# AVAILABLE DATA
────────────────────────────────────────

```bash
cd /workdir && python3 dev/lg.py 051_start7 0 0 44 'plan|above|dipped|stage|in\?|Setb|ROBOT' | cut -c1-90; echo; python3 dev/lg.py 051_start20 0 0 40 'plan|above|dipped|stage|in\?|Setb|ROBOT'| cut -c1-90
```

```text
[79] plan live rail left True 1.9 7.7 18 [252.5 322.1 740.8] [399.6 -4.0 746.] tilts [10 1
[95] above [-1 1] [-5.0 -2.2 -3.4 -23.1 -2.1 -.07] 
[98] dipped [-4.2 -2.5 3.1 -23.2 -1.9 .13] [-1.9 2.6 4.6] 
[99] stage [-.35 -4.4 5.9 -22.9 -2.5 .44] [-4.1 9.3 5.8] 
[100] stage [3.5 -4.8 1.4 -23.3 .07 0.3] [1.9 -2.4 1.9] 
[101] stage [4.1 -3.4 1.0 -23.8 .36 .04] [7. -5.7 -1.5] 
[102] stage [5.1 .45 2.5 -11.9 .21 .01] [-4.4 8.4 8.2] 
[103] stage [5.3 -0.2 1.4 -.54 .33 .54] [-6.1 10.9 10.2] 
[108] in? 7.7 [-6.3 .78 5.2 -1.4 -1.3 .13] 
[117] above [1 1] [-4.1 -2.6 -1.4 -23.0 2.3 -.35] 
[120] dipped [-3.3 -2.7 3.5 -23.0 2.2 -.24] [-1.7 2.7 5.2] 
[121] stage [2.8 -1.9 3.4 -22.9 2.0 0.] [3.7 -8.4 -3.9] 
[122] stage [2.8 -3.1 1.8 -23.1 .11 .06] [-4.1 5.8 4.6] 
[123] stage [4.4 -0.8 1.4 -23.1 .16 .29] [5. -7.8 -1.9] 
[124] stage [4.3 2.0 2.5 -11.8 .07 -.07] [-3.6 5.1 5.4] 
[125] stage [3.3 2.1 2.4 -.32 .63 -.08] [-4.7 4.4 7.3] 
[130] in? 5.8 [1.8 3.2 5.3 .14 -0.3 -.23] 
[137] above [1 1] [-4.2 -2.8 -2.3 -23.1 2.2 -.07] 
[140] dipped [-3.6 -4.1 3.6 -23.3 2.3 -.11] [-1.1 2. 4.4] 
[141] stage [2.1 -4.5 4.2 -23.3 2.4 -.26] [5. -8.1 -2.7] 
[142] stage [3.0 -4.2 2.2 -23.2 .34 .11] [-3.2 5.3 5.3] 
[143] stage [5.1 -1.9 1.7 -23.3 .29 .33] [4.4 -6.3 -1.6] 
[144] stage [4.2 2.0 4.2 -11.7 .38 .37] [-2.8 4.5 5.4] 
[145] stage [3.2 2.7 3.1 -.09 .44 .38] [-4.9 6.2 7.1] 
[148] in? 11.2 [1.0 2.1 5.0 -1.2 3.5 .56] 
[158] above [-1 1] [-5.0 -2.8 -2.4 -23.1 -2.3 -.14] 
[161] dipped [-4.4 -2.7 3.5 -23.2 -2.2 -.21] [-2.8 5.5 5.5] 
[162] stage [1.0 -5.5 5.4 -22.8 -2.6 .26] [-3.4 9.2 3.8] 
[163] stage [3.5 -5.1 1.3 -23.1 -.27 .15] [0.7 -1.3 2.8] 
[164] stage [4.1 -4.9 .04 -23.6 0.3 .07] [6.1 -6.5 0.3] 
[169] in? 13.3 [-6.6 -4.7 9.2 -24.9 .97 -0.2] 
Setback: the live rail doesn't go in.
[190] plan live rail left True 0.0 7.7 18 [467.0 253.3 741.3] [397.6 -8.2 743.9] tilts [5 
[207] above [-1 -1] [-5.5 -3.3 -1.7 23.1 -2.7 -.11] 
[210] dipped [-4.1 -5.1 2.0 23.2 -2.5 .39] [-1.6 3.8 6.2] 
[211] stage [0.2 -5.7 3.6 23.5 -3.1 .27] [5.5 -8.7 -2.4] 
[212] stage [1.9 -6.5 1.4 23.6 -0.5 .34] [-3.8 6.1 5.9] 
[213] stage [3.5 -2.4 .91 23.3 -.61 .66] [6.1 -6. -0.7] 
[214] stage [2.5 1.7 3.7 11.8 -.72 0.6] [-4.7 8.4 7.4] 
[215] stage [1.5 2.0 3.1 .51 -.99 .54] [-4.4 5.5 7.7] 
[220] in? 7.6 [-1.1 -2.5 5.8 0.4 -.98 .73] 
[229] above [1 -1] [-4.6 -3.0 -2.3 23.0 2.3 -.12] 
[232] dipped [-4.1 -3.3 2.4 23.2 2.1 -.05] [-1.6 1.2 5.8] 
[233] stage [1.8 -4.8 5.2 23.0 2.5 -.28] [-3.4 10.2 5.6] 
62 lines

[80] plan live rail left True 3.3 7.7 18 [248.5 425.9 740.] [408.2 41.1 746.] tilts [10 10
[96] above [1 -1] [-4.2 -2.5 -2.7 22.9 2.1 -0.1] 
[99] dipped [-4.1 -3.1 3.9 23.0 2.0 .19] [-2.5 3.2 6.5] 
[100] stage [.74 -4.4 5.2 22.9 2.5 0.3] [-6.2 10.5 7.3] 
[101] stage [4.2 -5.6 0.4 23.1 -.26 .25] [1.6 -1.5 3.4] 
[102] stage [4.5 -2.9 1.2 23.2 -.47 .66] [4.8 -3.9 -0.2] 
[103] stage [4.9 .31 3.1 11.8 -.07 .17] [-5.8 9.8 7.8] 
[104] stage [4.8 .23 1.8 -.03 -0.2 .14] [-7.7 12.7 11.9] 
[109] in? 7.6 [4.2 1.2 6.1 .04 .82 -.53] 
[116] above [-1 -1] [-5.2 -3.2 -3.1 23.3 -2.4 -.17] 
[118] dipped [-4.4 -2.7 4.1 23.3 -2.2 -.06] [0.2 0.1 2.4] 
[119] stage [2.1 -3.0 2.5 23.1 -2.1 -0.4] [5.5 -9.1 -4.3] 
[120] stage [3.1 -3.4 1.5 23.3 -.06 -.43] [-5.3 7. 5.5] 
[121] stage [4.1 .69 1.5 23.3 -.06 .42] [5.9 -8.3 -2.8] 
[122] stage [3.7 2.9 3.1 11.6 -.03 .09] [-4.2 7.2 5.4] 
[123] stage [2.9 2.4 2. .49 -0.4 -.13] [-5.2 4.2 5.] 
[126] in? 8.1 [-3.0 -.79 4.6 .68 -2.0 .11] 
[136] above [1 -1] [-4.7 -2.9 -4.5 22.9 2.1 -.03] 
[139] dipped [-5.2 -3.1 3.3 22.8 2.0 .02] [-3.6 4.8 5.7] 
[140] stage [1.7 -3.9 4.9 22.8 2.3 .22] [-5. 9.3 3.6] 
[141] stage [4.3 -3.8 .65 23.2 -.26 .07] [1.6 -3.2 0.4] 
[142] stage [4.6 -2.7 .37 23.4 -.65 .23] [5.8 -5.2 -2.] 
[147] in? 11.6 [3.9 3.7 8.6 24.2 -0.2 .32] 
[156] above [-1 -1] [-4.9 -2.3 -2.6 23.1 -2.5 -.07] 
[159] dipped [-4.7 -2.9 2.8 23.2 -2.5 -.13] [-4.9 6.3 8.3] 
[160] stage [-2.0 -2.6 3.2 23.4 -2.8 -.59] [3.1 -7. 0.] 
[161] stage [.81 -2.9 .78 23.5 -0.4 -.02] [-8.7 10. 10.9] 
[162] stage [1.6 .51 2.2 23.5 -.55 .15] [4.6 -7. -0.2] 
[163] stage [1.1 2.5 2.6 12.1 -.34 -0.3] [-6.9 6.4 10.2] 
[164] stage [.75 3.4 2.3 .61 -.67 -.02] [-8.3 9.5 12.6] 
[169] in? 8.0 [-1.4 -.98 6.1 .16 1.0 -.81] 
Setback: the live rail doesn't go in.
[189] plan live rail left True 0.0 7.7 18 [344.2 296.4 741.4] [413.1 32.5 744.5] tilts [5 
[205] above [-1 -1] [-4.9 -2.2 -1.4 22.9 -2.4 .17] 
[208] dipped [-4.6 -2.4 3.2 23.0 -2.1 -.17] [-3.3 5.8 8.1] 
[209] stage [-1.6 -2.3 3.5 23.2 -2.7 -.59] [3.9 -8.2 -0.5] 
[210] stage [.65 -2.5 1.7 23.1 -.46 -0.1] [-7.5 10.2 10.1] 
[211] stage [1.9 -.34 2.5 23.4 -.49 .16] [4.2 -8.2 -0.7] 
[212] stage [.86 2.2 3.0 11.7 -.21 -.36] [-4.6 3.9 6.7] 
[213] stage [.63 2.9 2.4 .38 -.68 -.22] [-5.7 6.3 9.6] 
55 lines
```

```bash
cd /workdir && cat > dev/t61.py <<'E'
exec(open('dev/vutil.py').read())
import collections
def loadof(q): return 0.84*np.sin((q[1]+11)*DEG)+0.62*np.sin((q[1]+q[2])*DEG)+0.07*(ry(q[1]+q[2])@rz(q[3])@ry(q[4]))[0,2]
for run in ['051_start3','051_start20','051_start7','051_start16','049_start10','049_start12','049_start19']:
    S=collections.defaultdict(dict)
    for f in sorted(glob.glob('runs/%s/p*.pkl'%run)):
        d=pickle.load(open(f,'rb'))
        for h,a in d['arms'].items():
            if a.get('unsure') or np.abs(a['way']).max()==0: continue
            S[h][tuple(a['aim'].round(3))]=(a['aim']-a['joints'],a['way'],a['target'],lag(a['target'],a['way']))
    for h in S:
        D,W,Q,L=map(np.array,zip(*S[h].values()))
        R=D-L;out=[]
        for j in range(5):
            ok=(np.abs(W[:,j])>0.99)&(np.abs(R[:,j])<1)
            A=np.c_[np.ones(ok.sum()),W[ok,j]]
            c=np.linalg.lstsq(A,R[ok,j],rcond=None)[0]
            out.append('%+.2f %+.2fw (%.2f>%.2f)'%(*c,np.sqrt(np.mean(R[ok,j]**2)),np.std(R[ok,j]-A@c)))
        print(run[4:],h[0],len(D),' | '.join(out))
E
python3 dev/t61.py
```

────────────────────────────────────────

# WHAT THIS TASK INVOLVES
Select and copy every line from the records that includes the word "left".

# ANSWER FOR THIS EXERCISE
[79] plan live rail left True 1.9 7.7 18 [252.5 322.1 740.8] [399.6 -4.0 746.] tilts [10 1
[190] plan live rail left True 0.0 7.7 18 [467.0 253.3 741.3] [397.6 -8.2 743.9] tilts [5 
[80] plan live rail left True 3.3 7.7 18 [248.5 425.9 740.] [408.2 41.1 746.] tilts [10 10
[189] plan live rail left True 0.0 7.7 18 [344.2 296.4 741.4] [413.1 32.5 744.5] tilts [5 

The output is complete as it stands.